Week #3

Week #3 #

Prototype Features #

This week, we made significant progress in developing the SayNoMore prototype. Our primary user interface is through a Telegram Bot, designed to assist users with their travel planning. Here’s what we have accomplished:

  1. Telegram Bot Interface:

    • Proof of Concept: We have developed a basic Telegram bot that can handle user messages and perform core functions essential for travel planning.
    • Basic Functionality: The bot can process user requests, ask for additional information if necessary, and return several travel routes that fit within the user’s specified budget.
  2. RequestAnalyzer Module:

    • User Input Processing: The prototype can parse and understand user inputs, extracting key travel details such as destination, departure city, dates, and budget.
    • Multi-step Interaction Handling: The system interacts with users iteratively, prompting for more information when initial inputs are incomplete or ambiguous.
    • Validation and Verification: This module ensures the extracted details are valid and accurate, such as checking for valid cities and realistic dates.
  3. API Collector Module:

    • Flight Data Retrieval: The bot can fetch the cheapest and most relevant flight options using the Aviasales API.
    • Hotel Data Retrieval: It also searches for hotel availability and pricing based on user-provided criteria.
    • Data Formatting: Retrieved data is standardized and formatted for easy presentation to the user, ensuring consistency and clarity.
  4. Integration of All Modules:

    • We have successfully integrated the RequestAnalyzer, API Collector, and Telegram Bot Interface into a cohesive system.
    • The bot now processes user requests, retrieves relevant travel data, and provides recommendations based on the user’s budget and preferences.

User Interface #

The current UI is a Telegram Bot that facilitates user interaction for travel planning. Key screens and interactions include:

  1. Welcome Screen:
    • The bot greets users with an introduction and overview of its capabilities.
  2. User Input Collection:
    • The bot prompts users to provide travel details such as destination, departure city, and travel dates.
  3. Dynamic Querying:
    • If initial information is incomplete, the bot interacts dynamically to gather additional necessary details.
  4. Travel Recommendations:
    • After processing the request, the bot provides several travel routes that fit the user’s budget and preferences, including flights and hotel options. Demo

These interactions ensure that users can plan their travel efficiently and receive tailored recommendations.

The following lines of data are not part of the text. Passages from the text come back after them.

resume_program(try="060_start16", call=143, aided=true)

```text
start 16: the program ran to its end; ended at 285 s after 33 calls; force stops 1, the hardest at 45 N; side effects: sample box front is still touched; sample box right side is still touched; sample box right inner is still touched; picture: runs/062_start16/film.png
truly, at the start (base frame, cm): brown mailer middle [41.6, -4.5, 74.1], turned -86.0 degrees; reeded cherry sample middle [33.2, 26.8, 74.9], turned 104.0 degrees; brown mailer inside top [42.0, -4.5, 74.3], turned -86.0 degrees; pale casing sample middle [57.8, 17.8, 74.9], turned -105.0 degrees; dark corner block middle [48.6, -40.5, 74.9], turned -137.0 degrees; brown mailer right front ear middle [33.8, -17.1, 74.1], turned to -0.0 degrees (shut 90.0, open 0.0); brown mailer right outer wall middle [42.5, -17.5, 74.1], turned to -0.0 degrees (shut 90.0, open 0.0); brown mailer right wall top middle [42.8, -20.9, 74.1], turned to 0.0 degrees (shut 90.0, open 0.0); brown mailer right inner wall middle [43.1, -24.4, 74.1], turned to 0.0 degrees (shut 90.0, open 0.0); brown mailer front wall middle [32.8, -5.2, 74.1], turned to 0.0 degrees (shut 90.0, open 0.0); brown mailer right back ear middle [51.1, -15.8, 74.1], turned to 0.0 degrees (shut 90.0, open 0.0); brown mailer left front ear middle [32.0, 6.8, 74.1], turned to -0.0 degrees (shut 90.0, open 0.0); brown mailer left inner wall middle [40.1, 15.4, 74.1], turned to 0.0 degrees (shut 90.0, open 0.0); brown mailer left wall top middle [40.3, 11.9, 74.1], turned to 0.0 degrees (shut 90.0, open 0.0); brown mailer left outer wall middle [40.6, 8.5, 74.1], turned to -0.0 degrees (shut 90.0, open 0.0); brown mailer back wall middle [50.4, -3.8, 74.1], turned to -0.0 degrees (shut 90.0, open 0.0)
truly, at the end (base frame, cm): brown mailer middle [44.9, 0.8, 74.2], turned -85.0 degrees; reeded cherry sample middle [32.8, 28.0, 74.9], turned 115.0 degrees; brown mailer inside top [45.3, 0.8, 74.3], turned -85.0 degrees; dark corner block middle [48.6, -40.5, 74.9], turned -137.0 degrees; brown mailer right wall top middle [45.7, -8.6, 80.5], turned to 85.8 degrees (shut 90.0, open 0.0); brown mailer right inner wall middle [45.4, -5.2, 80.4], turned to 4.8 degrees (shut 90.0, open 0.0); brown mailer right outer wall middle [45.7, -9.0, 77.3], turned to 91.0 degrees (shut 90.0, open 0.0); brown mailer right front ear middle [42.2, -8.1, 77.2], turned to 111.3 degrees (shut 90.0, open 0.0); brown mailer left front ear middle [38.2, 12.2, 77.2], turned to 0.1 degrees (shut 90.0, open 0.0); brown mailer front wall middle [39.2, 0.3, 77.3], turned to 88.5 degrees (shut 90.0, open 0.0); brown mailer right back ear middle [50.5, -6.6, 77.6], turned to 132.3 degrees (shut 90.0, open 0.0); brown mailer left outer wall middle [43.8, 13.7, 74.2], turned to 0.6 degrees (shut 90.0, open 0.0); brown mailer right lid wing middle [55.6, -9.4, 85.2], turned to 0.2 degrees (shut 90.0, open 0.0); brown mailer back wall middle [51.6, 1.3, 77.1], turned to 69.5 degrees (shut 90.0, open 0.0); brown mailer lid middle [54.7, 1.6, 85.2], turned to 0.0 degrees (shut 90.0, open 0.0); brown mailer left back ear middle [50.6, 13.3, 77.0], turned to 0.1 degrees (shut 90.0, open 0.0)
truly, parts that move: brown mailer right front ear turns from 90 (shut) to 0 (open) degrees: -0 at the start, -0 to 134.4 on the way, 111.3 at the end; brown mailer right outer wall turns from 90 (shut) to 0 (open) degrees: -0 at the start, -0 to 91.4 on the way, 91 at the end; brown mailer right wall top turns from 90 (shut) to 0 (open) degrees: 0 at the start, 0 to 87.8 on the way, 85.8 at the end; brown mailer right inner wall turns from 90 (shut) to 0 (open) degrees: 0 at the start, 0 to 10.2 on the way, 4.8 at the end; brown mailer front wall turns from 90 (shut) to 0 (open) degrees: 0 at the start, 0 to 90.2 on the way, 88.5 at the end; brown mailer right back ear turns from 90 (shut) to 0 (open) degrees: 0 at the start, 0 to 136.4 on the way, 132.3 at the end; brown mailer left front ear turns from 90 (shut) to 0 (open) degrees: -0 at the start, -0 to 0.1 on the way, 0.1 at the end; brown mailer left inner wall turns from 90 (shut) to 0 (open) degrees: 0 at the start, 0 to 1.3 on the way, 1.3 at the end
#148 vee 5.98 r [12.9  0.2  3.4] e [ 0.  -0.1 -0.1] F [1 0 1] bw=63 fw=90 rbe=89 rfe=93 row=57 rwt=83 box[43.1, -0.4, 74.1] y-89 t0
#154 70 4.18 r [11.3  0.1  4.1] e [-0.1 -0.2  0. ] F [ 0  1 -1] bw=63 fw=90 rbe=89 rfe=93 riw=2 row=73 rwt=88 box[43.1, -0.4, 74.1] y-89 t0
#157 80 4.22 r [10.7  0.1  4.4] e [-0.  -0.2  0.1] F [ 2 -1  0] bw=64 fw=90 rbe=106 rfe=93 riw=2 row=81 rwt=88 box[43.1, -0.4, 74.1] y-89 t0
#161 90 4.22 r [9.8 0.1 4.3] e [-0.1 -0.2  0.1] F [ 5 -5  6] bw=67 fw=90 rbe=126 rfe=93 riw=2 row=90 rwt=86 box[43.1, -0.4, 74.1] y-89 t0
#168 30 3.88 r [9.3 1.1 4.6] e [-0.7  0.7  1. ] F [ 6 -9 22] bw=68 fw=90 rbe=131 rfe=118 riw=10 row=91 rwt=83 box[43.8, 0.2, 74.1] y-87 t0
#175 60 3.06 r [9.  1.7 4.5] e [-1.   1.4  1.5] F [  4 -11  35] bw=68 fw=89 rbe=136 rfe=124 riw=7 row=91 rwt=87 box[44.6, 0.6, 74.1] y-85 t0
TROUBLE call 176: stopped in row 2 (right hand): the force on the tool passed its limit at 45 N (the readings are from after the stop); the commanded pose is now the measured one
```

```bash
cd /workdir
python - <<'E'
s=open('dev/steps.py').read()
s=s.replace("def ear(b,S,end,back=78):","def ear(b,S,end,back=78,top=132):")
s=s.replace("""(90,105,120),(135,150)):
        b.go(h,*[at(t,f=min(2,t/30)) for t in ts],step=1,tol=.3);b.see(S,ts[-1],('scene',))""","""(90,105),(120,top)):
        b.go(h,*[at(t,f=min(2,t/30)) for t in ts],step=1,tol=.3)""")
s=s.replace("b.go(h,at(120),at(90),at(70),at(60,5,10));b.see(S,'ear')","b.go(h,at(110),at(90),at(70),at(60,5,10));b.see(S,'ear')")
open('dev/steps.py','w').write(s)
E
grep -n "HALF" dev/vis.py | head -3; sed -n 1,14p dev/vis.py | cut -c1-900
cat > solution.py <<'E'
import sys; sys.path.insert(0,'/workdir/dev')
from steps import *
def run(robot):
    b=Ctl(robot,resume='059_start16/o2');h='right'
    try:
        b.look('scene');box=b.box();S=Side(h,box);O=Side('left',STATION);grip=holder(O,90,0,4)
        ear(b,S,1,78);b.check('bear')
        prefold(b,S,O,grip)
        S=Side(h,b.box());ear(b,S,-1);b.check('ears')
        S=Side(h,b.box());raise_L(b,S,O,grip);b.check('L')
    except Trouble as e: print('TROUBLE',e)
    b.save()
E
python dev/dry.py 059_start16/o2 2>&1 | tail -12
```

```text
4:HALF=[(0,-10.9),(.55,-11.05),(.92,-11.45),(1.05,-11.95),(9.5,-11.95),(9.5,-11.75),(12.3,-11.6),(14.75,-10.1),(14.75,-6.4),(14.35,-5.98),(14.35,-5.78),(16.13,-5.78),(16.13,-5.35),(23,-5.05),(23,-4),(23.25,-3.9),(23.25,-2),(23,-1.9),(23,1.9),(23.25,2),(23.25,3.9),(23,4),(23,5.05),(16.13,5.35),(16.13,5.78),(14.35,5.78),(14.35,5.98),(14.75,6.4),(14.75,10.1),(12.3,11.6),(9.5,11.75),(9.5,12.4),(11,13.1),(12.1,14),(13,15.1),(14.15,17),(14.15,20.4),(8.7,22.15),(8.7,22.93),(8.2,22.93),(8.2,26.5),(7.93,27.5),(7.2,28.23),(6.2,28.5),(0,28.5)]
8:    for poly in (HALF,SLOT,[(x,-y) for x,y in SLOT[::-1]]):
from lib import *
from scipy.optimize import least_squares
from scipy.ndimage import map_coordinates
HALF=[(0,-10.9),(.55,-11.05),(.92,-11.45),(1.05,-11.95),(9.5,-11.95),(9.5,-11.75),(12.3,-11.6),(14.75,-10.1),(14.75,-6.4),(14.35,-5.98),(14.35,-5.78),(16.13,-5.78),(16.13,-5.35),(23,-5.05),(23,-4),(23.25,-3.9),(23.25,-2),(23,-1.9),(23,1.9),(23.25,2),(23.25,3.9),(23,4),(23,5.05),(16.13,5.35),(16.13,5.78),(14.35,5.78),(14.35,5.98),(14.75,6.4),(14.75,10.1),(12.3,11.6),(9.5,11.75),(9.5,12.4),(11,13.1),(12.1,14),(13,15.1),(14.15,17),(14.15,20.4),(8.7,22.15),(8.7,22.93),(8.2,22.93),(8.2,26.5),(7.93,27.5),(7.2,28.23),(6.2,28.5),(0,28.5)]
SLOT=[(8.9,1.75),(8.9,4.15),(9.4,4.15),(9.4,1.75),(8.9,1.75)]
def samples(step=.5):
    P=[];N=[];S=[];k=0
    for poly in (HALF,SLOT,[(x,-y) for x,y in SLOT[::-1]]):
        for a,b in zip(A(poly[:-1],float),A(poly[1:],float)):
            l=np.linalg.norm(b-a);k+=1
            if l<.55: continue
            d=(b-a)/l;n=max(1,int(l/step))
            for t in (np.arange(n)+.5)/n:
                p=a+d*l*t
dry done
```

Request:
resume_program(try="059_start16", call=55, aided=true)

Challenges and Solutions #

  1. Local LLM is GPU Expensive and Hard to Deploy:

    • Challenge: Running the local LLaMA model requires significant GPU resources and presents challenges in deployment, making it difficult to scale and manage.
    • Solution: We are considering alternatives such as utilizing cloud-based LLM services or REST APIs for LLM tasks. This will reduce the burden on local resources and simplify deployment, ensuring scalability and easier management.
  2. API Data is Limited by Aviasales Cache:

    • Challenge: The current API data from Aviasales is limited to their cache, which may not cover all possible user requests in real-time.
    • Solution: We plan to develop a functional prototype demonstrating our bot’s capabilities. With this prototype, we will approach Aviasales directly to negotiate access to their full API, which will allow us to handle a broader range of user requests with up-to-date and comprehensive data.

Next Steps #

As we move forward, our focus will be on enhancing the bot’s capabilities and refining its functionalities. Here’s what we plan to work on next:

  1. Feature Enhancements:

    • Advanced User Interactions: Improve the bot’s ability to handle more complex user queries and provide richer responses.
    • Expanded Data Retrieval: Integrate additional APIs to offer a wider range of travel options, including alternative accommodations and local attractions.
    • Budget Management: Enhance budget handling capabilities to provide more tailored and cost-effective travel recommendations.
  2. User Experience Improvements:

    • Interactive Feedback: Implement more interactive and user-friendly feedback mechanisms to keep users engaged and informed.
    • Error Handling: Improve the bot’s ability to gracefully handle errors and provide helpful suggestions when issues arise.
  3. Interface Development:

    • Web and Mobile Interfaces: Begin the development of web and mobile platforms to provide users with more comprehensive and visually rich interfaces for travel planning.
  4. Testing and Refinement:

    • Comprehensive Testing: Continue with rigorous testing of all features to ensure stability and reliability.
    • User Feedback Integration: Collect and integrate user feedback to refine and enhance the bot’s functionalities.
  5. Documentation and Knowledge Sharing:

    • Detailed Documentation: Update and expand the documentation to reflect new features and provide clear guidance for users and developers.
    • Team Knowledge Sharing: Foster ongoing knowledge sharing within the team to ensure everyone is aligned and up-to-date on the latest developments.